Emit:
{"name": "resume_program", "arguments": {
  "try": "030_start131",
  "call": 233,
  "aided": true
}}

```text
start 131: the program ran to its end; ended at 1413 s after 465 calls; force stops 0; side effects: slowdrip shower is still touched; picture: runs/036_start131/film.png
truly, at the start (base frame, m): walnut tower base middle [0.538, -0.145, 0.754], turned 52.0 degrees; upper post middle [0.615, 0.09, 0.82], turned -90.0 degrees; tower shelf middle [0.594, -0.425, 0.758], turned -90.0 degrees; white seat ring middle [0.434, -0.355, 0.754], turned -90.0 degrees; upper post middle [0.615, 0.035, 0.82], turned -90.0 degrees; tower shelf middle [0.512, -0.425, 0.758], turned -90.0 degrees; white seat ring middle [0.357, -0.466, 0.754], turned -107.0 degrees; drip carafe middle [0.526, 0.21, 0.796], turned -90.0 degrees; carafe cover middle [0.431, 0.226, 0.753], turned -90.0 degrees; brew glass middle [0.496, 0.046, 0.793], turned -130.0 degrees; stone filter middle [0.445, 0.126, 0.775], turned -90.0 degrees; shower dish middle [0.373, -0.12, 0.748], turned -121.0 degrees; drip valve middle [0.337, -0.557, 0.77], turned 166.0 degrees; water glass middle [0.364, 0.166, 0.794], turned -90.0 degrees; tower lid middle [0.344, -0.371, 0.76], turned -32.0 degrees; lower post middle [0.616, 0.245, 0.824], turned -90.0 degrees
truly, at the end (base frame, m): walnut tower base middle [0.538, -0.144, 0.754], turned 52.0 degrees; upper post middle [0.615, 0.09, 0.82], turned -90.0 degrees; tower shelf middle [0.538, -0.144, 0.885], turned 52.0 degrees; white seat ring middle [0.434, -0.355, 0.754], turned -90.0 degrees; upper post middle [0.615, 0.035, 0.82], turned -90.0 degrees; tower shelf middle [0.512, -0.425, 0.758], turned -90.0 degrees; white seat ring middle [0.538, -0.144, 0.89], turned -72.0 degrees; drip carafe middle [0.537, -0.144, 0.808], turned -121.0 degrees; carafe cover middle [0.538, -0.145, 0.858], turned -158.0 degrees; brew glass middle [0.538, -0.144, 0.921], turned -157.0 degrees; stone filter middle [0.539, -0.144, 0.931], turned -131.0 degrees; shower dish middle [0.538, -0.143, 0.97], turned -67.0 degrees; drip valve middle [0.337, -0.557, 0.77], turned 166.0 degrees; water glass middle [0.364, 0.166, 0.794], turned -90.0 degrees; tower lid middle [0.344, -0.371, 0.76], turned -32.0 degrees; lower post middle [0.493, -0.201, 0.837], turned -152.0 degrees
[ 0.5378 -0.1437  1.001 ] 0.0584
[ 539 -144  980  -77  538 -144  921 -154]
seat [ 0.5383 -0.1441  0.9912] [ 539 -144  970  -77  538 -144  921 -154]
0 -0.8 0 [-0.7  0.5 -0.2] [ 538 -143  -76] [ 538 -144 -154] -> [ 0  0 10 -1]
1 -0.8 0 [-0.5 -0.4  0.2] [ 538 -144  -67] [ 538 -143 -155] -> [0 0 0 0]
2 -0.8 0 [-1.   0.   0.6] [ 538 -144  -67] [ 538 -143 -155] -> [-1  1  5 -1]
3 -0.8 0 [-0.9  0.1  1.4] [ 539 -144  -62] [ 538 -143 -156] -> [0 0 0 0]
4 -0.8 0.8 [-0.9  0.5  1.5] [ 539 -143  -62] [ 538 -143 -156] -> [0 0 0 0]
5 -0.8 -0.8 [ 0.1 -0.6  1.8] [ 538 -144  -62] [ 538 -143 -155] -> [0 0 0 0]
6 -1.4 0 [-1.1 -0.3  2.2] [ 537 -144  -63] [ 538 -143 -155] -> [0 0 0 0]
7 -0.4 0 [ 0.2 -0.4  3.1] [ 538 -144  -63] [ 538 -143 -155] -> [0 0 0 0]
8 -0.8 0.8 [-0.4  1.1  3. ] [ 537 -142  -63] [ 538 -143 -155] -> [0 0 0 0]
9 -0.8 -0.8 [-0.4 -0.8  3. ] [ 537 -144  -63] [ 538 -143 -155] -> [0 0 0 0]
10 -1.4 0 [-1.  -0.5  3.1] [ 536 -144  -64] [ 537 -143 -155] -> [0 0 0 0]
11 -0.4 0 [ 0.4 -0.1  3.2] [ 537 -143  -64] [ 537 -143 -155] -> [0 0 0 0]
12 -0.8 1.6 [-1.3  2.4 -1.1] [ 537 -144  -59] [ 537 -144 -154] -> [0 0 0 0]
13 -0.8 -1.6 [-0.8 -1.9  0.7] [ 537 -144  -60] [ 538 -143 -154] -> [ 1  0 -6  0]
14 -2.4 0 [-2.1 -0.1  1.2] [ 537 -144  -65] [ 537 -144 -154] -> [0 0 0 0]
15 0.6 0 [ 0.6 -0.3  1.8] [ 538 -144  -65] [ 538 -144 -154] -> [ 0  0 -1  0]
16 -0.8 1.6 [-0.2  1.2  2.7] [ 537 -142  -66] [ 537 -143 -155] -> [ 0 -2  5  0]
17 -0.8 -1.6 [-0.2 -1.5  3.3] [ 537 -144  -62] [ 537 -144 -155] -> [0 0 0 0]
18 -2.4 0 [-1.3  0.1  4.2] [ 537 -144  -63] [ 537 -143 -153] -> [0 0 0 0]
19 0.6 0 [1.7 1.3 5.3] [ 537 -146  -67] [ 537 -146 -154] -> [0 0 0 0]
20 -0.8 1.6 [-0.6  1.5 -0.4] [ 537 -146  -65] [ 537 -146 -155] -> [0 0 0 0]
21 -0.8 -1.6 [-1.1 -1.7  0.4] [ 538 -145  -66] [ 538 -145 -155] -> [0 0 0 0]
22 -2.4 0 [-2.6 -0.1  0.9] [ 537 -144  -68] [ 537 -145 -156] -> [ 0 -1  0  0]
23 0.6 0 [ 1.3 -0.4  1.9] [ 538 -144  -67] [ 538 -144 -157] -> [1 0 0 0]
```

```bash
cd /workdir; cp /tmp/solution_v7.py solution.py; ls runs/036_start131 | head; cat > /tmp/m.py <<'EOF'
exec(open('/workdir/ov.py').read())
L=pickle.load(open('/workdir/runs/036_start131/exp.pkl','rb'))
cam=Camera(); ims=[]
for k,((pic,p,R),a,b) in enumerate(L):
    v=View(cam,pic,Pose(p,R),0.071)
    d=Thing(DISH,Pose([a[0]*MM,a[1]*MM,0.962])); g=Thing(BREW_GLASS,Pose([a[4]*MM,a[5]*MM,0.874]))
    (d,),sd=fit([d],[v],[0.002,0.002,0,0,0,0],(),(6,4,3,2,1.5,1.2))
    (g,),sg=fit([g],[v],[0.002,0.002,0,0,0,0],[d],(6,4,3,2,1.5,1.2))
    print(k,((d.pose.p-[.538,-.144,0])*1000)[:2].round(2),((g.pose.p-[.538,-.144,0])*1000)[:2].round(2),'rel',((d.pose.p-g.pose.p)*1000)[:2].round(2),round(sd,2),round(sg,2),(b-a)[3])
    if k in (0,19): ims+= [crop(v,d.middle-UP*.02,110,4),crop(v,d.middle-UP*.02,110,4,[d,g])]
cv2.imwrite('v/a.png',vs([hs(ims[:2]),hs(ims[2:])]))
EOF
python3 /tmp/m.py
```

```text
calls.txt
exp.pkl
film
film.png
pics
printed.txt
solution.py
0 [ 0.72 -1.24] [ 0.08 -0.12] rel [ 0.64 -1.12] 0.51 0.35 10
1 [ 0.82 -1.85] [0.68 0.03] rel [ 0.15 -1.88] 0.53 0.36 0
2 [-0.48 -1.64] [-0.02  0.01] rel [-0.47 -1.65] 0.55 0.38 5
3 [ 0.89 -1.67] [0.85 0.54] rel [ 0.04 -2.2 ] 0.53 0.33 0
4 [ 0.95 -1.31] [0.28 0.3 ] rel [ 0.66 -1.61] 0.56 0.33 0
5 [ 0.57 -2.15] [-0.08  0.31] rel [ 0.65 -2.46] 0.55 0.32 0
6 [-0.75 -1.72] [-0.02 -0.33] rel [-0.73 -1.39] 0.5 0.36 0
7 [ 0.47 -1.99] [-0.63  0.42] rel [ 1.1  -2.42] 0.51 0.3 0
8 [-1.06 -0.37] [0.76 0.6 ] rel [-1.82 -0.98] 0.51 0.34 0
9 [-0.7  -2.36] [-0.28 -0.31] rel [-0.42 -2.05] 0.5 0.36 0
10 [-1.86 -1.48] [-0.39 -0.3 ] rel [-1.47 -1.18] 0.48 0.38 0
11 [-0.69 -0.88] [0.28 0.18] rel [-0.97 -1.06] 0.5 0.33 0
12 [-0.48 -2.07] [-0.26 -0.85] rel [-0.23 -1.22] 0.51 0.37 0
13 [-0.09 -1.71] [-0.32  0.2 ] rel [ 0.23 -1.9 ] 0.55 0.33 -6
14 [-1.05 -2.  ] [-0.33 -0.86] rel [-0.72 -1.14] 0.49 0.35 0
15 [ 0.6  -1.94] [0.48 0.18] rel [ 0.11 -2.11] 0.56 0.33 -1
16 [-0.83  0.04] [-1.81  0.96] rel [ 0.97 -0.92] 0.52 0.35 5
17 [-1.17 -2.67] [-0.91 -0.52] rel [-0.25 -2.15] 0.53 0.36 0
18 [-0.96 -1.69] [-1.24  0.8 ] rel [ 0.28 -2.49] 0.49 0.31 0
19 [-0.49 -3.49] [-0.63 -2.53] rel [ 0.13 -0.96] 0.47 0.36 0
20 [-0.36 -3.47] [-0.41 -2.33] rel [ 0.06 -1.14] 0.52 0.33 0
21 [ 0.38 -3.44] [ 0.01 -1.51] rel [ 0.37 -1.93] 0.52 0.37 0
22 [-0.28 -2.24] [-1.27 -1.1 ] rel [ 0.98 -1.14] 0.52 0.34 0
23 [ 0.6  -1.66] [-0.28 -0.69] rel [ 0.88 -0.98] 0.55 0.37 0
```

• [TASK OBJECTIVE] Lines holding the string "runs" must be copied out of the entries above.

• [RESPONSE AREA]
start 131: the program ran to its end; ended at 1413 s after 465 calls; force stops 0; side effects: slowdrip shower is still touched; picture: runs/036_start131/film.png
cd /workdir; cp /tmp/solution_v7.py solution.py; ls runs/036_start131 | head; cat > /tmp/m.py <<'EOF'
L=pickle.load(open('/workdir/runs/036_start131/exp.pkl','rb'))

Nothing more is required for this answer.